Regarding the performance difference among various regression algorithms on datasets before and after the removal of outliers, a clear distinction in performance is evident. On the polluted datasets, the average RMSE is around 70, whereas after the cleaning process, it reduces significantly to approximately 15.

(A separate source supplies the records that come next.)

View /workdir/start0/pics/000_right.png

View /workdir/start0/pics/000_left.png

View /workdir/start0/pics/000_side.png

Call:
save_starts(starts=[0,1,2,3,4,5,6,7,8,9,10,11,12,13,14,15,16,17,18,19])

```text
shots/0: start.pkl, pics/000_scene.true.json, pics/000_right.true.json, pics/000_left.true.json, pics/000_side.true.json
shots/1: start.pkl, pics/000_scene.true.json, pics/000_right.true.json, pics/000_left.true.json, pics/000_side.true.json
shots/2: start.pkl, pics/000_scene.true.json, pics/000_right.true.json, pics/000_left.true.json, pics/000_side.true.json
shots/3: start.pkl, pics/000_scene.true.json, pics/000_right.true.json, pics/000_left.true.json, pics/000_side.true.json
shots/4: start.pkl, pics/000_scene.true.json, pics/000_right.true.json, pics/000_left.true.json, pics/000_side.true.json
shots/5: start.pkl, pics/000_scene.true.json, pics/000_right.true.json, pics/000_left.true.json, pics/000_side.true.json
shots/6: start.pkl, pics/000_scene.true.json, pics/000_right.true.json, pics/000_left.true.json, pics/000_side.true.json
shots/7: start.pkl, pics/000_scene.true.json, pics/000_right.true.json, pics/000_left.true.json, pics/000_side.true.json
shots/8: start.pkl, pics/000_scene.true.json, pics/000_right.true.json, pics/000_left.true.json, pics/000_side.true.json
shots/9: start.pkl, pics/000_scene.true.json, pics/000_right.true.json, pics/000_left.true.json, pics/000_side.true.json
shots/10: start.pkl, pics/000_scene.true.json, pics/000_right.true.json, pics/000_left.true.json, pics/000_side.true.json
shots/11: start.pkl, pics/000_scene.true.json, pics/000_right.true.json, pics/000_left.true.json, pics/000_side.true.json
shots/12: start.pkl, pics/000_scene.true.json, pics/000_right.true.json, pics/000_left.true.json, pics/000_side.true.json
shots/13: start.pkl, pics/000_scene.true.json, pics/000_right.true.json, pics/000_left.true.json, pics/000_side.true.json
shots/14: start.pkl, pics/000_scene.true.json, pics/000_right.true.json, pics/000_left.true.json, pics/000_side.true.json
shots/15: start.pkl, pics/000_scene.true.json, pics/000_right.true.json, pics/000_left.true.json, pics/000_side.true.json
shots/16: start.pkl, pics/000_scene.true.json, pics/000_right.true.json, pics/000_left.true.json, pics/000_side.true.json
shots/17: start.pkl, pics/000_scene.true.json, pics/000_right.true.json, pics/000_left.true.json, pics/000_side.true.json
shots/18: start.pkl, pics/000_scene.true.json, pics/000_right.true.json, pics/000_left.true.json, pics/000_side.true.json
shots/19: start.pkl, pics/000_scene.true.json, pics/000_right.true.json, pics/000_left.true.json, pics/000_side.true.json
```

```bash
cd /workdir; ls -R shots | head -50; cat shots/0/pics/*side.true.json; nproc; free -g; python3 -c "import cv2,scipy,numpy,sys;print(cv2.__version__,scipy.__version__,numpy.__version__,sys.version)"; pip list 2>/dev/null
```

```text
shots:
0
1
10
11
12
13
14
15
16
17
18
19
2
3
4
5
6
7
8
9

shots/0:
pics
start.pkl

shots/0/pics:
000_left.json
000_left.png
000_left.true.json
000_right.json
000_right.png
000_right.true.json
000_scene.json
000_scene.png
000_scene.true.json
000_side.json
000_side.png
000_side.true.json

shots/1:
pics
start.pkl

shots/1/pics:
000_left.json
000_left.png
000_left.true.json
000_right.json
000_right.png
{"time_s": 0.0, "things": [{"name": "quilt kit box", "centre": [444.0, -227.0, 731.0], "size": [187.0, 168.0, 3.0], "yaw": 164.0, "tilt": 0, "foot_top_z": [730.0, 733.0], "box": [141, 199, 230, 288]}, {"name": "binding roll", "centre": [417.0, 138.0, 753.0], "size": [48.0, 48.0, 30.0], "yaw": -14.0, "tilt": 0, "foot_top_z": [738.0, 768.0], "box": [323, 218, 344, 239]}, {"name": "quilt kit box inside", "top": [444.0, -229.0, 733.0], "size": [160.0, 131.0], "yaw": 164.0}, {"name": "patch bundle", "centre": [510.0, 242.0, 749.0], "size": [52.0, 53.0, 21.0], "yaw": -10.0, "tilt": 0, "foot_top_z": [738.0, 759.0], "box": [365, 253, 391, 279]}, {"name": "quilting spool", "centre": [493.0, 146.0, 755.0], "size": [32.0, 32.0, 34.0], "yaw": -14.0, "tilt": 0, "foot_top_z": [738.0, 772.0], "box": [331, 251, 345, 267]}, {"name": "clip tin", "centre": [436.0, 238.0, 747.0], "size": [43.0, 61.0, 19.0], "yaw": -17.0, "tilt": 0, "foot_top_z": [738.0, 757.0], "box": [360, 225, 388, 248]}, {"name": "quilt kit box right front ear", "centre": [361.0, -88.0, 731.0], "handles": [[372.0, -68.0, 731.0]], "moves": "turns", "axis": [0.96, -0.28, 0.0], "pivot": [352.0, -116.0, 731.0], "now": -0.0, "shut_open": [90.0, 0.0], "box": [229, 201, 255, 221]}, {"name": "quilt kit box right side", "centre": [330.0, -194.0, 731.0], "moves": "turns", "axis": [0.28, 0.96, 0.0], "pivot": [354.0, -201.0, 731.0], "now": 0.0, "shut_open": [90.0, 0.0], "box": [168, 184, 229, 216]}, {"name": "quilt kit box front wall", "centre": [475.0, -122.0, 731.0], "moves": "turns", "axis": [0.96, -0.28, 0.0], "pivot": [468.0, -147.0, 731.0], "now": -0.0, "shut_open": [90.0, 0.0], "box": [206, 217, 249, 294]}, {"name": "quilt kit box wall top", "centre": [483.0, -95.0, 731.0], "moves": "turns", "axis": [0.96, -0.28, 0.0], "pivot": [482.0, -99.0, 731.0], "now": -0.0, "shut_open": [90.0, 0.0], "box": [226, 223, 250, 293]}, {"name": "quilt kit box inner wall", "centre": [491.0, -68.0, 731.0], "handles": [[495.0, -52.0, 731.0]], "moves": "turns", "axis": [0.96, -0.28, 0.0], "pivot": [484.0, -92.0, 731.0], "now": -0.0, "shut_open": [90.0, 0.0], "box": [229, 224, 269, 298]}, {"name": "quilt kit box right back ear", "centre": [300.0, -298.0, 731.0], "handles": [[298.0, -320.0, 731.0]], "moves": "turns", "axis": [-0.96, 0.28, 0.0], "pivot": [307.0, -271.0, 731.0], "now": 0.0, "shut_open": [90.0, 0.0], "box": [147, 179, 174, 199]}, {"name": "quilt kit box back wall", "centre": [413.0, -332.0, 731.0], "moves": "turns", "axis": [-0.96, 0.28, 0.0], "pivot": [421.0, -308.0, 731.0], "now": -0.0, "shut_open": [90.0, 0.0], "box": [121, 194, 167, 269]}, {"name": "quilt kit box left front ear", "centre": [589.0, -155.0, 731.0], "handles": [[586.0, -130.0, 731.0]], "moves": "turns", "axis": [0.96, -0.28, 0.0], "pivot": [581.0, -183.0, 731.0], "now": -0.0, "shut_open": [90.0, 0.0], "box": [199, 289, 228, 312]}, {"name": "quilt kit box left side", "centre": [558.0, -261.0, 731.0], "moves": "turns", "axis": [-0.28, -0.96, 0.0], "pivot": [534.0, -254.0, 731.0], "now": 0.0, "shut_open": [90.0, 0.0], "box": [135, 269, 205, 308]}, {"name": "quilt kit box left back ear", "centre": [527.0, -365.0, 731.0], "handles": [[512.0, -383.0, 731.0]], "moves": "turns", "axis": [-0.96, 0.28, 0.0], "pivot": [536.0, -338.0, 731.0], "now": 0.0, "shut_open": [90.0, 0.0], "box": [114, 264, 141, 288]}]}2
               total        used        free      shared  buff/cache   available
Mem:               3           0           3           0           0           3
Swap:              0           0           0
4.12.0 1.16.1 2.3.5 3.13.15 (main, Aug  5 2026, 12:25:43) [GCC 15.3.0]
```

Finally, regarding the removal of outliers in each experiment, upon examining the outlier removal graphs, it’s noticeable that as the experiment progresses and consequently, as the distance of the outliers increases, the precision of DBSCAN improves. It succeeds in correctly identifying approximately 98% of the outliers when the outliers distance is maximum.